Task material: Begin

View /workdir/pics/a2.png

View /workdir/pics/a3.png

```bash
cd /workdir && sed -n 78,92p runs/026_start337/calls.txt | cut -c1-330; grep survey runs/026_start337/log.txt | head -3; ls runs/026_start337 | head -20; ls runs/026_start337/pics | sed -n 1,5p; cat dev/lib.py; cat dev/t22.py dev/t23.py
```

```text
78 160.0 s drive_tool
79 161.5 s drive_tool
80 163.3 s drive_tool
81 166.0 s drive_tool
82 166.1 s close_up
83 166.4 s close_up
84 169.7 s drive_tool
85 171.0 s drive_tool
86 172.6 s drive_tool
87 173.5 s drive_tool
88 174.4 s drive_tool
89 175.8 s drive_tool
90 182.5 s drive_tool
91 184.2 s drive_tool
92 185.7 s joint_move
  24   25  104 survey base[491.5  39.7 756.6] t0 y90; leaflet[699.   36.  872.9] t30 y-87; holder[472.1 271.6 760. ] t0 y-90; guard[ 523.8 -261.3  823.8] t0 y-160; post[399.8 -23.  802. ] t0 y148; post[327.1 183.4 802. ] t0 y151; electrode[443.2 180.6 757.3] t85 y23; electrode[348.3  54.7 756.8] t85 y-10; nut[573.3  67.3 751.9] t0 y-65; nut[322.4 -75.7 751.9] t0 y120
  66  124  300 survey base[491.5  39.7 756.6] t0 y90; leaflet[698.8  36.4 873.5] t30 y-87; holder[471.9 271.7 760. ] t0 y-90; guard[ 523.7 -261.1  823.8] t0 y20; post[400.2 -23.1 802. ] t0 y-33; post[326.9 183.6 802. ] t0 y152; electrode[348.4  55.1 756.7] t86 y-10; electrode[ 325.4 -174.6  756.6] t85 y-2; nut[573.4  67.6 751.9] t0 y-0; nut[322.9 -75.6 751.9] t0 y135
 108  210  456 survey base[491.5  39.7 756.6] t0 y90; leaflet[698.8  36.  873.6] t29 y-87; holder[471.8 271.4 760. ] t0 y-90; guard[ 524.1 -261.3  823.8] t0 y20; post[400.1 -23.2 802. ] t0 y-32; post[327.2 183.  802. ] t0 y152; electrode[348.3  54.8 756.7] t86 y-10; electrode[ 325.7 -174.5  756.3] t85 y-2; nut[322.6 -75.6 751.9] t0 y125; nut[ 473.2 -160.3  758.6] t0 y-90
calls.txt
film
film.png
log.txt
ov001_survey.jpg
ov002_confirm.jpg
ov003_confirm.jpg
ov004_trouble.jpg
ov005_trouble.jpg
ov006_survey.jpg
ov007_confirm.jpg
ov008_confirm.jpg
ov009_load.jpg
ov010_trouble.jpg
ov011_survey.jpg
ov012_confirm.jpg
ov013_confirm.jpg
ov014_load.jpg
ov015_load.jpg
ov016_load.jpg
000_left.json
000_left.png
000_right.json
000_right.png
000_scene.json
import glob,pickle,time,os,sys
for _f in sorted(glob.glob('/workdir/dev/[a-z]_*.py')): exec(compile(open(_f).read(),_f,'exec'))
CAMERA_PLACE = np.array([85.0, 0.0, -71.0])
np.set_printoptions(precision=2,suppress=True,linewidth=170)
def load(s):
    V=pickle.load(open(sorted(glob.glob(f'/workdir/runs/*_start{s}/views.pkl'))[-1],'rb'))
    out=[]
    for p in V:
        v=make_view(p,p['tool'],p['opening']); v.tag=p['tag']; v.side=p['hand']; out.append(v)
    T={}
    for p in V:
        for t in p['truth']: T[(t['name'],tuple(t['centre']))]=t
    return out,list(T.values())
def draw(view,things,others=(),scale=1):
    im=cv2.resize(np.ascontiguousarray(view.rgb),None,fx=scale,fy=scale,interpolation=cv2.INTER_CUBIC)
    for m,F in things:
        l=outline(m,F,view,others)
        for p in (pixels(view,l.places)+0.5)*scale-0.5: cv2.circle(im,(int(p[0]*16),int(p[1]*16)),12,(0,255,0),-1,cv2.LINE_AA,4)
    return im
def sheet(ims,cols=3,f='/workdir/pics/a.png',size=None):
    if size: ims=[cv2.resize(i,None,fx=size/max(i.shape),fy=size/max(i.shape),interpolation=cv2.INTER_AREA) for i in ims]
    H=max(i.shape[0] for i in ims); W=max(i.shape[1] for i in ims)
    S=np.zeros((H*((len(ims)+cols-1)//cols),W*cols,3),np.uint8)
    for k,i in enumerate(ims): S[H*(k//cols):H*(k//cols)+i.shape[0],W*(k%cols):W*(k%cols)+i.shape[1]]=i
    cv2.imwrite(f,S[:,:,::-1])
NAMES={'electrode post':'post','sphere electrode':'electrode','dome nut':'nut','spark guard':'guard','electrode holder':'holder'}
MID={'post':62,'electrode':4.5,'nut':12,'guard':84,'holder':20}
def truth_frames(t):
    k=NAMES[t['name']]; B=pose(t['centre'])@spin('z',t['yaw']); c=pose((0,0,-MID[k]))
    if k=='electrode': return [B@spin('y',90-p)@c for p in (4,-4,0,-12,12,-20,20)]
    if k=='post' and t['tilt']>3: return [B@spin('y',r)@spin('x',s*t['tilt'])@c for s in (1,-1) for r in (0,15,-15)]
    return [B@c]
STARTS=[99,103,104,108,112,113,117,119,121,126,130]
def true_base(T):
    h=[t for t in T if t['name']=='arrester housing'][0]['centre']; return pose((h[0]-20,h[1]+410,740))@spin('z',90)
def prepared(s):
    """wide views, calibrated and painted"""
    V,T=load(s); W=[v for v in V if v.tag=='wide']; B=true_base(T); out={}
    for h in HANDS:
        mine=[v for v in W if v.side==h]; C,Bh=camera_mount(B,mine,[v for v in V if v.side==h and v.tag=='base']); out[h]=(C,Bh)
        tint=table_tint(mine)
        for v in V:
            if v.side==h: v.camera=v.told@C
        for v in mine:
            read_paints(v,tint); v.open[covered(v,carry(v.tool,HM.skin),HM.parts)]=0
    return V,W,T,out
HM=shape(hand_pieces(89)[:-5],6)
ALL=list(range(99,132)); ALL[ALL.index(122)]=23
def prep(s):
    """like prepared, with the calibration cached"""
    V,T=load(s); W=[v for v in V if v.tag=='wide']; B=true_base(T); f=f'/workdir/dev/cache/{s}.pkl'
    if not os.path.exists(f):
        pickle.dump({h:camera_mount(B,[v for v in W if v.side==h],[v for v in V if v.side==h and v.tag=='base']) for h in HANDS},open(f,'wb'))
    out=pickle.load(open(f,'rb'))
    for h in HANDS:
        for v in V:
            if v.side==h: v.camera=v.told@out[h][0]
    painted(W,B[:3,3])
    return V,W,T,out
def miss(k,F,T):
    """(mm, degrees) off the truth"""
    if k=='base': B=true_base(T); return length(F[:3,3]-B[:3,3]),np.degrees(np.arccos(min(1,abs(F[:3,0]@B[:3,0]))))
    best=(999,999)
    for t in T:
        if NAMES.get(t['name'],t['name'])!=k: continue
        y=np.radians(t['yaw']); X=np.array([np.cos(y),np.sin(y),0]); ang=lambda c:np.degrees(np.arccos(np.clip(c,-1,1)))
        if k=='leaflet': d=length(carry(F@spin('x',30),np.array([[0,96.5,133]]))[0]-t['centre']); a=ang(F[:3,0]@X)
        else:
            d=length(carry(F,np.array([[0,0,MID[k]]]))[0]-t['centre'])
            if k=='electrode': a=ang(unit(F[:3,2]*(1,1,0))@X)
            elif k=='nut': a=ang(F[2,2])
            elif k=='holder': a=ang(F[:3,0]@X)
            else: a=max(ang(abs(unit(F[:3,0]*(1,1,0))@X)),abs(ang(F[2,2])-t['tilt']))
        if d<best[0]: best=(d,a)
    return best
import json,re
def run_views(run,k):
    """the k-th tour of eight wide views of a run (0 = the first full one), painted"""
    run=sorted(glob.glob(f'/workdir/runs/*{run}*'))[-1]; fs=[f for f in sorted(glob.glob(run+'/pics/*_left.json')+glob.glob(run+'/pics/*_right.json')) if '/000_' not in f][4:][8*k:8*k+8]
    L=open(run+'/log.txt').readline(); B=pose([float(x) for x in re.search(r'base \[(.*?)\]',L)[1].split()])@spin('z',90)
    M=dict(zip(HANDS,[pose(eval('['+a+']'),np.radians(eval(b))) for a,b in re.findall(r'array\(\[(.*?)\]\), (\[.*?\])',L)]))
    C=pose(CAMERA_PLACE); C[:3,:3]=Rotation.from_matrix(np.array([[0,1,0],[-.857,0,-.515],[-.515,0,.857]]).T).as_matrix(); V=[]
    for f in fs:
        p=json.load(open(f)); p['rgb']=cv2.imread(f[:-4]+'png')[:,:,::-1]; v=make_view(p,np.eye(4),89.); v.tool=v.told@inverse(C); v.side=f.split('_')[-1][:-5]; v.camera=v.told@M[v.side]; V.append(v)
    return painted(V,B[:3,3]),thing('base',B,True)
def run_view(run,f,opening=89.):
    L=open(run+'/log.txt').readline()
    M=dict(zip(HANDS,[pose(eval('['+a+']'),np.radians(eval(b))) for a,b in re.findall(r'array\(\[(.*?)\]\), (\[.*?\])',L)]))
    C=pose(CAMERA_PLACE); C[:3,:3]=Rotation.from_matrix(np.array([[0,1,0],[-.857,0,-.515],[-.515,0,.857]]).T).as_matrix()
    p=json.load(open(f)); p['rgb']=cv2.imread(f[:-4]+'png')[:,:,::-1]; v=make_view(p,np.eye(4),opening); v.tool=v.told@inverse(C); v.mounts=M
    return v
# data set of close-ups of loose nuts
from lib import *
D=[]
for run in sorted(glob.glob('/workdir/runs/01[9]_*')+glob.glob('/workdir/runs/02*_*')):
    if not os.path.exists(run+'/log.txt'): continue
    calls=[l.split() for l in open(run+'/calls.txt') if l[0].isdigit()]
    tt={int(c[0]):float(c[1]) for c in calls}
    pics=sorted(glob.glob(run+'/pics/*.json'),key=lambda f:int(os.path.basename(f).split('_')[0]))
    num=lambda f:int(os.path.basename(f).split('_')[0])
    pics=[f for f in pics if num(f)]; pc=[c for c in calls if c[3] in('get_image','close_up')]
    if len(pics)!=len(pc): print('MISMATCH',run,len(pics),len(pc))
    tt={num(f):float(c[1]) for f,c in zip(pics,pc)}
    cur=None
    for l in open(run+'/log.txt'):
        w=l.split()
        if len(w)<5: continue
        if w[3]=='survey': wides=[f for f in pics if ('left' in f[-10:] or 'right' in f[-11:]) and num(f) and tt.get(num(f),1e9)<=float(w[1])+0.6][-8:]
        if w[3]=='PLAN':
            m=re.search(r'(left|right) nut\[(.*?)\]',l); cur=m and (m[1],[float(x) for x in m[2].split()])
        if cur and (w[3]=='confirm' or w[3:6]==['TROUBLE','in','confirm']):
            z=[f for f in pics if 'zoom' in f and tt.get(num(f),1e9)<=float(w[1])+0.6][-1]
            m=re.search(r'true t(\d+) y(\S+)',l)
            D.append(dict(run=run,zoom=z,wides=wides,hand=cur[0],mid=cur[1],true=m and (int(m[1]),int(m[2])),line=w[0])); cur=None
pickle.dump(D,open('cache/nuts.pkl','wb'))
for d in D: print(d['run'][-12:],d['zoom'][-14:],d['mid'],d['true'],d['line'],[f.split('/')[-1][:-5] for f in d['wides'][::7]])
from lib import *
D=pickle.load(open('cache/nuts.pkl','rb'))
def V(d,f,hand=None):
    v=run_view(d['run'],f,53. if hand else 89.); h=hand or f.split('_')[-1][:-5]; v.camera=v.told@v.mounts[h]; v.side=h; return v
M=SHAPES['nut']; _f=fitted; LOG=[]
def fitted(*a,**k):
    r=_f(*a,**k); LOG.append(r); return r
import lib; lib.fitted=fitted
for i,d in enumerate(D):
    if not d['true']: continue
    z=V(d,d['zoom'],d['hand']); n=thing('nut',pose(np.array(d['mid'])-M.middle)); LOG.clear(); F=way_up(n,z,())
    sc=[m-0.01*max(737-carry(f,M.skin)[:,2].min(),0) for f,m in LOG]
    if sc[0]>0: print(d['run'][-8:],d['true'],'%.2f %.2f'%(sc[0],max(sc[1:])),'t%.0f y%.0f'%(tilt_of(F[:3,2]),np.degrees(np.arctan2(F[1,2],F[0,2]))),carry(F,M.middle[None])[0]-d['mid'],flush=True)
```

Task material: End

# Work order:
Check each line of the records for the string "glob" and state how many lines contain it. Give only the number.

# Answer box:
6